Undicisettembre: What are your thought about the firefighters who went into the Towers risking their own lives to save others?

Krista Salvatore: They are absolute heroes! There are no other ways to describe them, they knew while going in that they were not going to make it out. When my building was hit there were so many firefighters going up, they were doing all that they could to save lives and they were giving their own for that.


Undicisettembre: Did you suffer from Post Traumatic Stress?

Krista Salvatore: I did. I went to see a counselor for a little while, I was depressed which was hard because people expected me to be grateful that I was okay but I was depressed because I had a lot of guilt.

It took me a good year to get back to myself, I still think about it everyday. I think that now I'm grateful that I have kids and a legacy. I still think about it. Some days when I see certain things it's harder than others, but again it took me a good year to really get back to myself.


Undicisettembre: How does 9/11 affect your everyday life?

Krista Salvatore: I really try to be grateful for little things and not to stress over little things and realize there are people out there fighting to make sure this doesn't happen to us again, that there's never an attack on the US soil again. There are soldiers that are deployed and they are fighting terrorism and I try to be appreciative of that.

Every 9/11 I do a walk with a group of people here in Saint Louis, we walk 21 miles to the Arch [picture on the right shows Salvatore at the 2015 march with her father], which is a monument we have here in Saint Louis, and we all carry flags. We are from 600 to a thousand people and we remember people who died on that day and people who are fighting for us. There are a lot of firefighters and military members who do the walk with us.
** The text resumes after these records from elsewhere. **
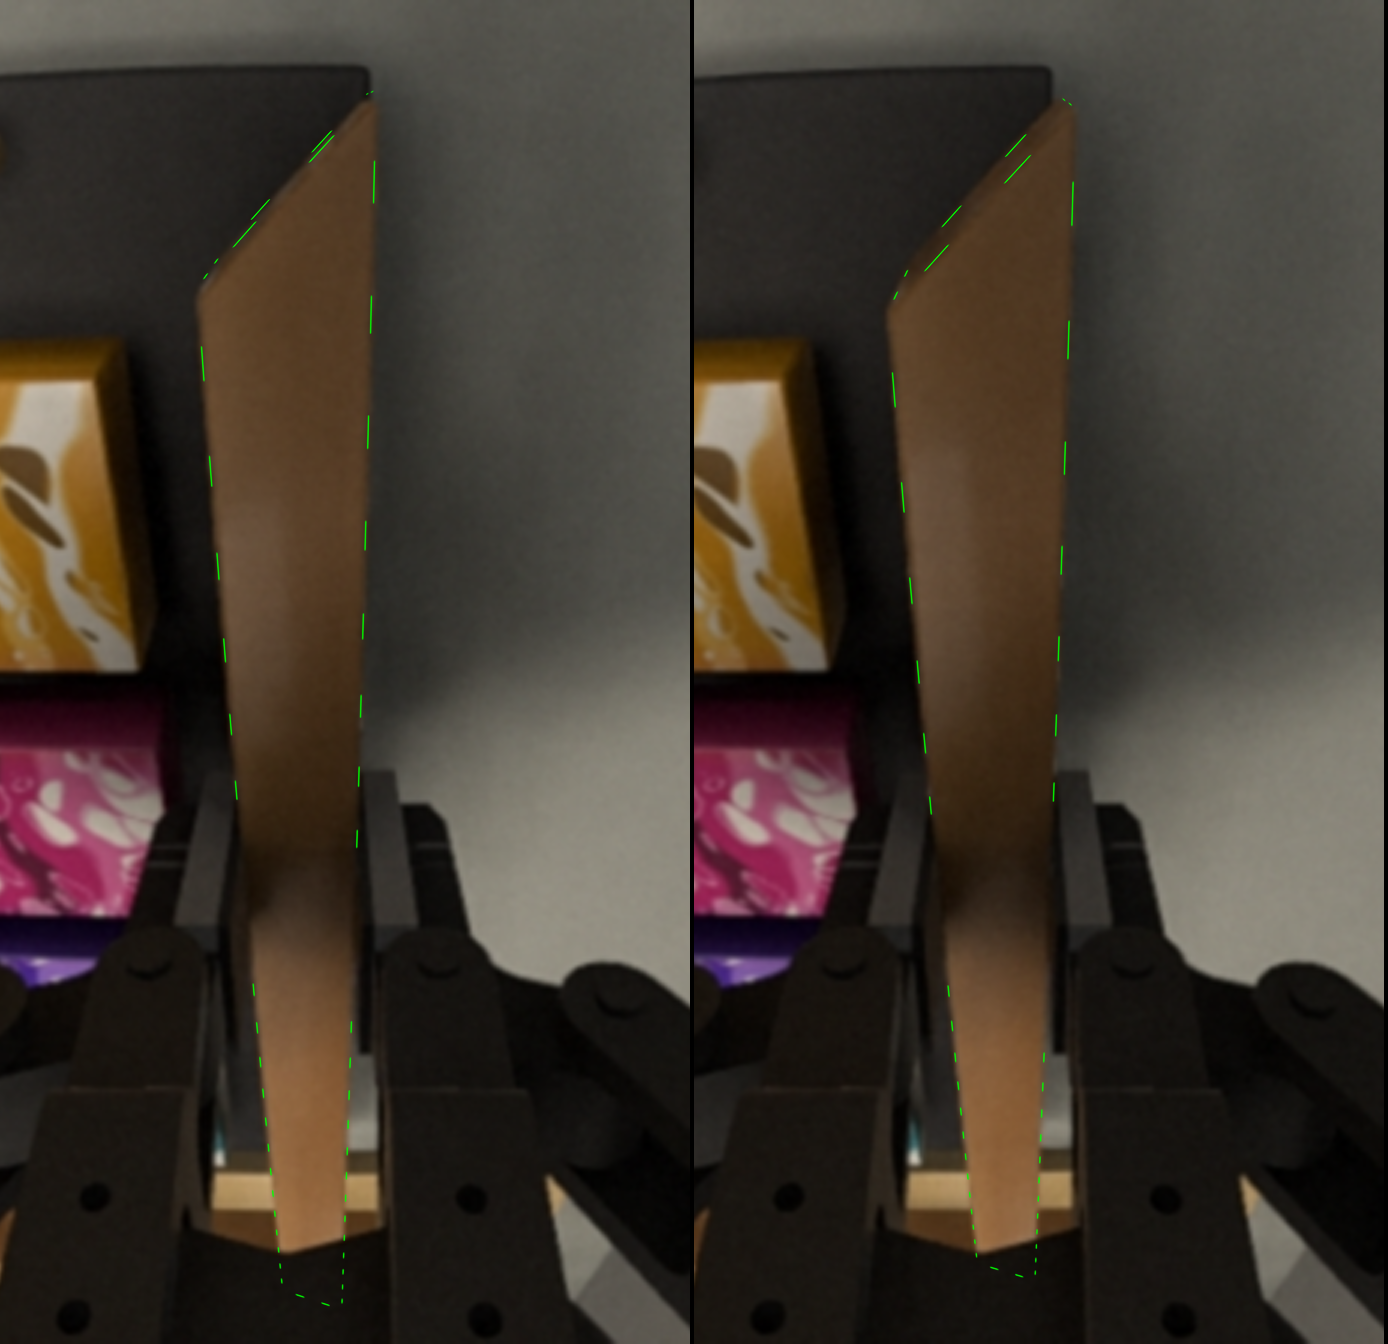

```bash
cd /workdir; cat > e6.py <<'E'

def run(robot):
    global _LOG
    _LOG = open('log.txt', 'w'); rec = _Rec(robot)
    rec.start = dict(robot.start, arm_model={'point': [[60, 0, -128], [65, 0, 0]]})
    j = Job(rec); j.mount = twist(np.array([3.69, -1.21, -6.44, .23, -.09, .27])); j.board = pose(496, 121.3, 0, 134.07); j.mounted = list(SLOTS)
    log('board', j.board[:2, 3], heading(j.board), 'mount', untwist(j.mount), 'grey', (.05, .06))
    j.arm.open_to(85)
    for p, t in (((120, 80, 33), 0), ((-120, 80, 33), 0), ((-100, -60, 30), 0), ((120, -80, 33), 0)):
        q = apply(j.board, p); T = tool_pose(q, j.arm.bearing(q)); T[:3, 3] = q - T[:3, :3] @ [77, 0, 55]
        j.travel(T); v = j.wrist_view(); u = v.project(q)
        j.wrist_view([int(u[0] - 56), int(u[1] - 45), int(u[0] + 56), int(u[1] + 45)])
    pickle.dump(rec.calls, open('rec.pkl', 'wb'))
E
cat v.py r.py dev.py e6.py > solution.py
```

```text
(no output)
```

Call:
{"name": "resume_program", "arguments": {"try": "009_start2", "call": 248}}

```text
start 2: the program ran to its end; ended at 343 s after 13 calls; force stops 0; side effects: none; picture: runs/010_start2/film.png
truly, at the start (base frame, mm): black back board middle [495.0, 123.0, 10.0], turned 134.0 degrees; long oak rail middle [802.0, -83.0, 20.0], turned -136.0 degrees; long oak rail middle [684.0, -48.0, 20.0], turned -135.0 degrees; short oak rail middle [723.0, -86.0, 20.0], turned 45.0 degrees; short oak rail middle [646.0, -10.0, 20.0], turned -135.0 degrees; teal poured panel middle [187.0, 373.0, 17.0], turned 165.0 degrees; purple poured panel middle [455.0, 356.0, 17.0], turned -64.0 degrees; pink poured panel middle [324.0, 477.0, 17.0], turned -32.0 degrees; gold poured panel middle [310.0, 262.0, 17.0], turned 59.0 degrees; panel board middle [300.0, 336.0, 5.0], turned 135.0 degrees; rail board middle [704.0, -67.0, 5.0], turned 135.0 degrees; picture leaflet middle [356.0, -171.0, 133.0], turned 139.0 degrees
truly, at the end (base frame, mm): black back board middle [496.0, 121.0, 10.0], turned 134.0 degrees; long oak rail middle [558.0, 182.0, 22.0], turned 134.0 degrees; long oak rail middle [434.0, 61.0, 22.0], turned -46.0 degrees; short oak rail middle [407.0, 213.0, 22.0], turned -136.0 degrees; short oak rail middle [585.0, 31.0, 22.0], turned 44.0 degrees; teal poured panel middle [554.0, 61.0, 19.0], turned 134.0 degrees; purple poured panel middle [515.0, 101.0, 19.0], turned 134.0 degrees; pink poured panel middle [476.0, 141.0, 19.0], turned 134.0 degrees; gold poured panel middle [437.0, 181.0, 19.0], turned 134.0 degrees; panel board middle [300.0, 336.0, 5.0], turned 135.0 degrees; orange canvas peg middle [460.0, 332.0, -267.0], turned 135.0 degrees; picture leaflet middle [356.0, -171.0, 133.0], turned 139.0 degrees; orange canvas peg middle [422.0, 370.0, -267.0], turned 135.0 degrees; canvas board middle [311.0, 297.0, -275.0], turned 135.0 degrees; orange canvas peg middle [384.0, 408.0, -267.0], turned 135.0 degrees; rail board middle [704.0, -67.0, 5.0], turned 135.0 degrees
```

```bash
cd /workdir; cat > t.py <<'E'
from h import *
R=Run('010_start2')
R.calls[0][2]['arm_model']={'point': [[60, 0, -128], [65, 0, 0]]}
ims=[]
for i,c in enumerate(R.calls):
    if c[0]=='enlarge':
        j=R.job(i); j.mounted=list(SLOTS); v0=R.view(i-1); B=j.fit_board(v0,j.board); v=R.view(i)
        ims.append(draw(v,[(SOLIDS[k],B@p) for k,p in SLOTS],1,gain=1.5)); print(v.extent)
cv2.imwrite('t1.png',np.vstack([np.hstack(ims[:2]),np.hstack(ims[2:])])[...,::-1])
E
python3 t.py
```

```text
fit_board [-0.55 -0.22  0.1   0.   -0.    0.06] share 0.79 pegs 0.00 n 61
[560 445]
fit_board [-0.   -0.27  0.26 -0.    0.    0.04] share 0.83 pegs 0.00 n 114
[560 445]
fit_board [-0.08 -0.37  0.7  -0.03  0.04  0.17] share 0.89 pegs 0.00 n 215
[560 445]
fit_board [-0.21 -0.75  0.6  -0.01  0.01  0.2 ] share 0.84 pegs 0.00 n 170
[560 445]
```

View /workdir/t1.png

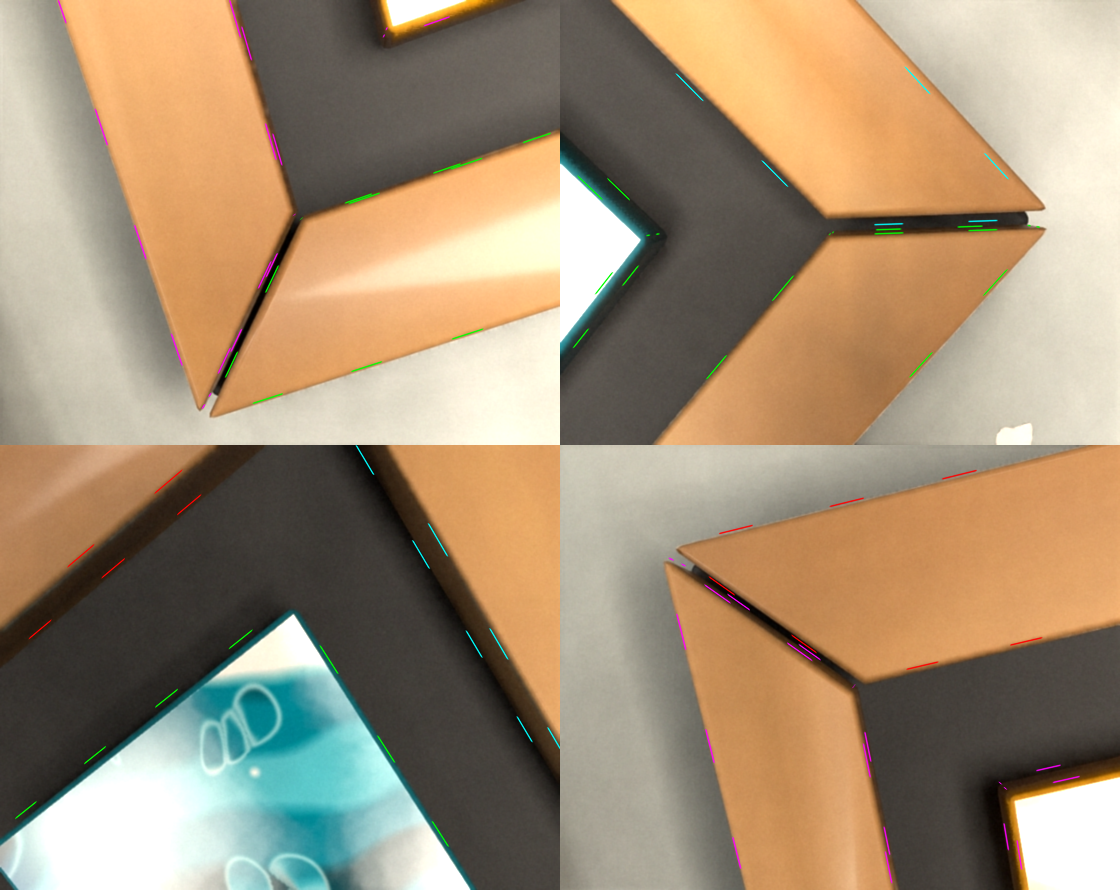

Undicisettembre: Have you been to Ground Zero after 9/11?

Krista Salvatore: I went one time in 2003. It was really, really hard. It was very sad.

I really want to go again. When I went it was a construction zone, so it was sad.


Undicisettembre: What do you think about conspiracy theories that claim that 9/11 is an inside job?

Krista Salvatore: I think it's completely bogus. There's no fact to support that.


Undicisettembre: Do you think the nation is still living in fear or has it regained its standing in the World?

Krista Salvatore: I don't think we live in fear, but to be honest it scares me a little bit because I fear we are getting a little complacent. After 9/11 we were on very high alert and we did live in fear for a little while, everyone was supersensitive that anything can potentially be a threat and now we became complacent and it makes me a little bit scared that something like that can happen again.